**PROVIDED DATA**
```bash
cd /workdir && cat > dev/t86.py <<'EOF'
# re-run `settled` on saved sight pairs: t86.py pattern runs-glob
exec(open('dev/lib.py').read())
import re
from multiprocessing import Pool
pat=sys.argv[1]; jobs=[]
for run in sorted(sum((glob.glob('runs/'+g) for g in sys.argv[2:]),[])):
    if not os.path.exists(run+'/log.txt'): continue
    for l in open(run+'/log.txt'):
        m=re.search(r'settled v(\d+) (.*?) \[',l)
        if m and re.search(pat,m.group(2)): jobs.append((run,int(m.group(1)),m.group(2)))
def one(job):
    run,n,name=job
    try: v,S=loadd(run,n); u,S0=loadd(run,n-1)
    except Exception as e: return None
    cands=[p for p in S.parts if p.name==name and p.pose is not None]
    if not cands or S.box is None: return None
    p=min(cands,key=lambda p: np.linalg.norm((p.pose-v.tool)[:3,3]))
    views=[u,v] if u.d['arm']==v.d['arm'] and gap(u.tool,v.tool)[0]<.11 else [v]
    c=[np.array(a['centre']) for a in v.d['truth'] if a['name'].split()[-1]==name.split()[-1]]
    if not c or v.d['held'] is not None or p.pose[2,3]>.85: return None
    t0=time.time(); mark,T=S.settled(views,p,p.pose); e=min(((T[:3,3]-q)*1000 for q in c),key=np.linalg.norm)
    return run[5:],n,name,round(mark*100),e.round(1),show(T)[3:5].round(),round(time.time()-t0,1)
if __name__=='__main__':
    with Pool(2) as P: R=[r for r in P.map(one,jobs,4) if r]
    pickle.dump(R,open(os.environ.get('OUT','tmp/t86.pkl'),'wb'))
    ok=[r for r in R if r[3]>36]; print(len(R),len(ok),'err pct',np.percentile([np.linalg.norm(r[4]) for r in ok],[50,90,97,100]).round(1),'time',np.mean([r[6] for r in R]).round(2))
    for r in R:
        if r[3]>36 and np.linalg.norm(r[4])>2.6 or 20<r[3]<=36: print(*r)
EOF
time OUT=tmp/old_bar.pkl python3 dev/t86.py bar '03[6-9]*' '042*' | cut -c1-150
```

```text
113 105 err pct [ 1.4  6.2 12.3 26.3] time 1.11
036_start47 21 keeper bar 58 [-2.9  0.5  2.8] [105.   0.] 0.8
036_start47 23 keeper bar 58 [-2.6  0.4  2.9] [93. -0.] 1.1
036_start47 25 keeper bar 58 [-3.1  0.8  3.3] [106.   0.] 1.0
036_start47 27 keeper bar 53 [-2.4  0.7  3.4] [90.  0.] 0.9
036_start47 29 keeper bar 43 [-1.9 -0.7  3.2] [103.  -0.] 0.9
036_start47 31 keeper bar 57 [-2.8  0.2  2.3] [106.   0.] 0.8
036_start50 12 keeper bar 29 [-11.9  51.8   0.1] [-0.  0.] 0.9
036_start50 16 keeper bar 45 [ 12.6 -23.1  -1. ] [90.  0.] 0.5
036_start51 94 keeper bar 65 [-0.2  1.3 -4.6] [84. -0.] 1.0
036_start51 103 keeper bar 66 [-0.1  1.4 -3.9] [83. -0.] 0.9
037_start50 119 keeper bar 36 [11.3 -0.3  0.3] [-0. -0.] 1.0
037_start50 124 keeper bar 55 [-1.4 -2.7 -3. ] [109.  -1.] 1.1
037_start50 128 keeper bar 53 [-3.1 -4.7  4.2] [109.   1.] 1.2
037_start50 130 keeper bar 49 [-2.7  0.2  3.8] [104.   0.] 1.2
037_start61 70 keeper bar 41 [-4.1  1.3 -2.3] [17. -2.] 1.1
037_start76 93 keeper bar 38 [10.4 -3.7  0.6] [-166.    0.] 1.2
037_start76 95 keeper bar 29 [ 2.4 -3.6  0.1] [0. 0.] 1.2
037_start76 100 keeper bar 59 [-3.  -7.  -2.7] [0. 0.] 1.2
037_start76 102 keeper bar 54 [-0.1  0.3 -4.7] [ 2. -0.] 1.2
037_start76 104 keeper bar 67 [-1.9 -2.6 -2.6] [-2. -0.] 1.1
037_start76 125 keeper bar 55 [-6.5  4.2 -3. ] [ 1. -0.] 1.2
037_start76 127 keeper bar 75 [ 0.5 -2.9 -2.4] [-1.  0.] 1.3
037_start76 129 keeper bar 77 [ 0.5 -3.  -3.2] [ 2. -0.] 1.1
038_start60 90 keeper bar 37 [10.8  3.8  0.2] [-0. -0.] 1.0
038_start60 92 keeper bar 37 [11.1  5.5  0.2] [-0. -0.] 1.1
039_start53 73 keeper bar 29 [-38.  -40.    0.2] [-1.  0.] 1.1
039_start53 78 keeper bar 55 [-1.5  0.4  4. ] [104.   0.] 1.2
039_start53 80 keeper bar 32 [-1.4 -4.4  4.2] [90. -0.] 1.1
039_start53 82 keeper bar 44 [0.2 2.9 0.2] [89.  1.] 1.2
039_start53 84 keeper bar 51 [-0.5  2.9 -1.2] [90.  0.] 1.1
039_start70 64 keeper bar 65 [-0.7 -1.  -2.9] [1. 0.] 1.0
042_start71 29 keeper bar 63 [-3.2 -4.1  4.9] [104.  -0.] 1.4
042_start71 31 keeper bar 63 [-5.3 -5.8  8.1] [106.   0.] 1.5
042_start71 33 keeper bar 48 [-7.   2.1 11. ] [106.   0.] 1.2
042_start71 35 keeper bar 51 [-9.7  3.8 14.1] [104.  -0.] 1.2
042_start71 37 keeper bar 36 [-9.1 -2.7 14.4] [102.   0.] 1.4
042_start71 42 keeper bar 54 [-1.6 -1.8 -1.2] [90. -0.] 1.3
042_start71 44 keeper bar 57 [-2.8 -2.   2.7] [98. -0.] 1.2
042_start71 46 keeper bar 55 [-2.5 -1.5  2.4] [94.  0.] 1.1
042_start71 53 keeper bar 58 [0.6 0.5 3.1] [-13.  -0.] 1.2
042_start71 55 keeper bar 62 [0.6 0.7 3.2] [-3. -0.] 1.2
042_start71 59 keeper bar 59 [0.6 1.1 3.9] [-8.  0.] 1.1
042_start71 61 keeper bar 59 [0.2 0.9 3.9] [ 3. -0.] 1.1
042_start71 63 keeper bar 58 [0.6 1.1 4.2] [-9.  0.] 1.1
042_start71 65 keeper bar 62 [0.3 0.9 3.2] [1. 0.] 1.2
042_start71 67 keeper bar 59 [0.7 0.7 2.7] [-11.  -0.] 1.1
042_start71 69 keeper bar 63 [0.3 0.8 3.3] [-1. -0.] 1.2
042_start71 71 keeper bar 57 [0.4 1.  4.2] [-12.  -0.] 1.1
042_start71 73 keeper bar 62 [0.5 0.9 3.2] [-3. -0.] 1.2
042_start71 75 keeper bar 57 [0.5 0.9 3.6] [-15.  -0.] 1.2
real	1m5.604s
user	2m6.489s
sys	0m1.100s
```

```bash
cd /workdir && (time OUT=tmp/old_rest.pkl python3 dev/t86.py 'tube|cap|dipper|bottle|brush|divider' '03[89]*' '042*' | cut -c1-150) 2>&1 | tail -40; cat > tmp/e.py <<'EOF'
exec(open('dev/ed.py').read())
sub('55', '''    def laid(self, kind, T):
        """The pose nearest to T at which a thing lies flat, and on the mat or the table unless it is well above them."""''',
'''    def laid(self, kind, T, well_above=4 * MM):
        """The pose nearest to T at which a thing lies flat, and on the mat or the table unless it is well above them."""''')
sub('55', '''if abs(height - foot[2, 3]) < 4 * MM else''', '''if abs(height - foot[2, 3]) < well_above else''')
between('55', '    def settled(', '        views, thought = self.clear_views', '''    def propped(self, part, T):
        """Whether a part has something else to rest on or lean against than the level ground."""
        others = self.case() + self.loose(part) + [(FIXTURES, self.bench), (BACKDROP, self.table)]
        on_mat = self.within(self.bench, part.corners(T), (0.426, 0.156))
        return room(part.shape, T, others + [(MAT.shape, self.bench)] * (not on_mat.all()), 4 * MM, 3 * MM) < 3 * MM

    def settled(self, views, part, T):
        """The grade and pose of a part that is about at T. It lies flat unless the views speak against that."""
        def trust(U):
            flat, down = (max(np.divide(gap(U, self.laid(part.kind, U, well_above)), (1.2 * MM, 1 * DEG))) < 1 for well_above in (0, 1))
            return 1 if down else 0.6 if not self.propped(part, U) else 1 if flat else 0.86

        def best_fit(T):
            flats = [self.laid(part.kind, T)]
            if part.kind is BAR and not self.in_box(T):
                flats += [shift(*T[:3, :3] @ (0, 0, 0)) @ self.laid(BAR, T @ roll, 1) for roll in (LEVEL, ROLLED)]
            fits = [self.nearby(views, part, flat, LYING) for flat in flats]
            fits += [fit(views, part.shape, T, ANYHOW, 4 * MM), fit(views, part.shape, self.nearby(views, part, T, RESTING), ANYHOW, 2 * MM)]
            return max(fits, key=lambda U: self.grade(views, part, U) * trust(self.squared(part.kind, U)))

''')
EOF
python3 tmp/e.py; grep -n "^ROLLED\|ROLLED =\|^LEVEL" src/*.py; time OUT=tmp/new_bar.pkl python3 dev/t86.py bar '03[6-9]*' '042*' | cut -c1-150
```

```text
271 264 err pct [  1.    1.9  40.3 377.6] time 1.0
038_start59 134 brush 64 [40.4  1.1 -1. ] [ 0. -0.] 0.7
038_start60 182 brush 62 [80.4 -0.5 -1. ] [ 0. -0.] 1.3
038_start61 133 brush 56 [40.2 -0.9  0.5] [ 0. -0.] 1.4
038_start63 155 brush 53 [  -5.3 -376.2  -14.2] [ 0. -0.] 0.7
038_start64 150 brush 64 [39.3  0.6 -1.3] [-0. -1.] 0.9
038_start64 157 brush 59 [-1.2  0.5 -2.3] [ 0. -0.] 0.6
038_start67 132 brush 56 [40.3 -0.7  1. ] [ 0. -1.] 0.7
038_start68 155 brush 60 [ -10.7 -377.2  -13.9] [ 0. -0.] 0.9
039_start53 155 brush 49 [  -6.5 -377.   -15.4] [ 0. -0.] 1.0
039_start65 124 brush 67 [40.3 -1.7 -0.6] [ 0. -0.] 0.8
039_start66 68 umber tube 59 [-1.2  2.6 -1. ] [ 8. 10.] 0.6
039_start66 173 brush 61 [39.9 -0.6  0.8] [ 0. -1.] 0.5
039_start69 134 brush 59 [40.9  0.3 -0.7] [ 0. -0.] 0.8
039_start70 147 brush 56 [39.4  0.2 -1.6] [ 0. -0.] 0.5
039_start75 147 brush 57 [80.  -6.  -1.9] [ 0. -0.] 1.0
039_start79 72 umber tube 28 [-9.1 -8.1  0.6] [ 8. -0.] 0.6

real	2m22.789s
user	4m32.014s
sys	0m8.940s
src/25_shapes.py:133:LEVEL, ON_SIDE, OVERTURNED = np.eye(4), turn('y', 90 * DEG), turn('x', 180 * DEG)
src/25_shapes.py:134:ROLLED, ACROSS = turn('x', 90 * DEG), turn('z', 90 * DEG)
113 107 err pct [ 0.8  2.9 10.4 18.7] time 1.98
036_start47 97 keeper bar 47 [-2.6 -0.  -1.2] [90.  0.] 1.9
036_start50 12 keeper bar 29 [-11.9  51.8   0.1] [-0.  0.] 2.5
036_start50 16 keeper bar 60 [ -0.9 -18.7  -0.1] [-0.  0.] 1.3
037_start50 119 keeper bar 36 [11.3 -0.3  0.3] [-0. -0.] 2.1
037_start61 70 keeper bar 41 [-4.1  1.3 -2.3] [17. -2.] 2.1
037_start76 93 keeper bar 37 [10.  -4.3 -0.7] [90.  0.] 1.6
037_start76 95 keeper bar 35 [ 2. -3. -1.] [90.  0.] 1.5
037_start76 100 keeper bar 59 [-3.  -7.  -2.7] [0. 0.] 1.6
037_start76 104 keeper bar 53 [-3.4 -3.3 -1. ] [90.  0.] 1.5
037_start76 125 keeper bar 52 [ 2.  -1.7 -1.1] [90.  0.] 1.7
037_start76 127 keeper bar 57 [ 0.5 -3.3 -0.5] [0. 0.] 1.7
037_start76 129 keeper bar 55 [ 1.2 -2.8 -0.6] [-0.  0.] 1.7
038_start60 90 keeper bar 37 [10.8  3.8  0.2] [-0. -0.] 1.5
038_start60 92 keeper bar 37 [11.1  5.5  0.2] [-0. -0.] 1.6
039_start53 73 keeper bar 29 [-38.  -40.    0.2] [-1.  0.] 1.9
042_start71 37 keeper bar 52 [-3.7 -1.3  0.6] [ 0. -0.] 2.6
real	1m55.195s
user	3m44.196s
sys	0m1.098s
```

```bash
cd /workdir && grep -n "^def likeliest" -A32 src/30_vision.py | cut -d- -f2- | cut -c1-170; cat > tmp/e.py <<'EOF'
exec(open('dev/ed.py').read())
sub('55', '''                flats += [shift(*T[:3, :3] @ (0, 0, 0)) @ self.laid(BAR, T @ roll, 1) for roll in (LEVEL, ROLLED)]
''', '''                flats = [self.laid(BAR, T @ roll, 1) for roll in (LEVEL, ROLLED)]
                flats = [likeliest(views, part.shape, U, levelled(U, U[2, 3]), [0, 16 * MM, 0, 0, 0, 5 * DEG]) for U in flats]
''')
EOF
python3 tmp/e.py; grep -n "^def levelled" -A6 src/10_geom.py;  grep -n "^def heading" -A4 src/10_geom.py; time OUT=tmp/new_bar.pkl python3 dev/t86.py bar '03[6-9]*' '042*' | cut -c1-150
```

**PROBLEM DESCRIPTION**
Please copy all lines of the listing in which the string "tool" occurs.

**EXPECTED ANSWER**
    p=min(cands,key=lambda p: np.linalg.norm((p.pose-v.tool)[:3,3]))
    views=[u,v] if u.d['arm']==v.d['arm'] and gap(u.tool,v.tool)[0]<.11 else [v]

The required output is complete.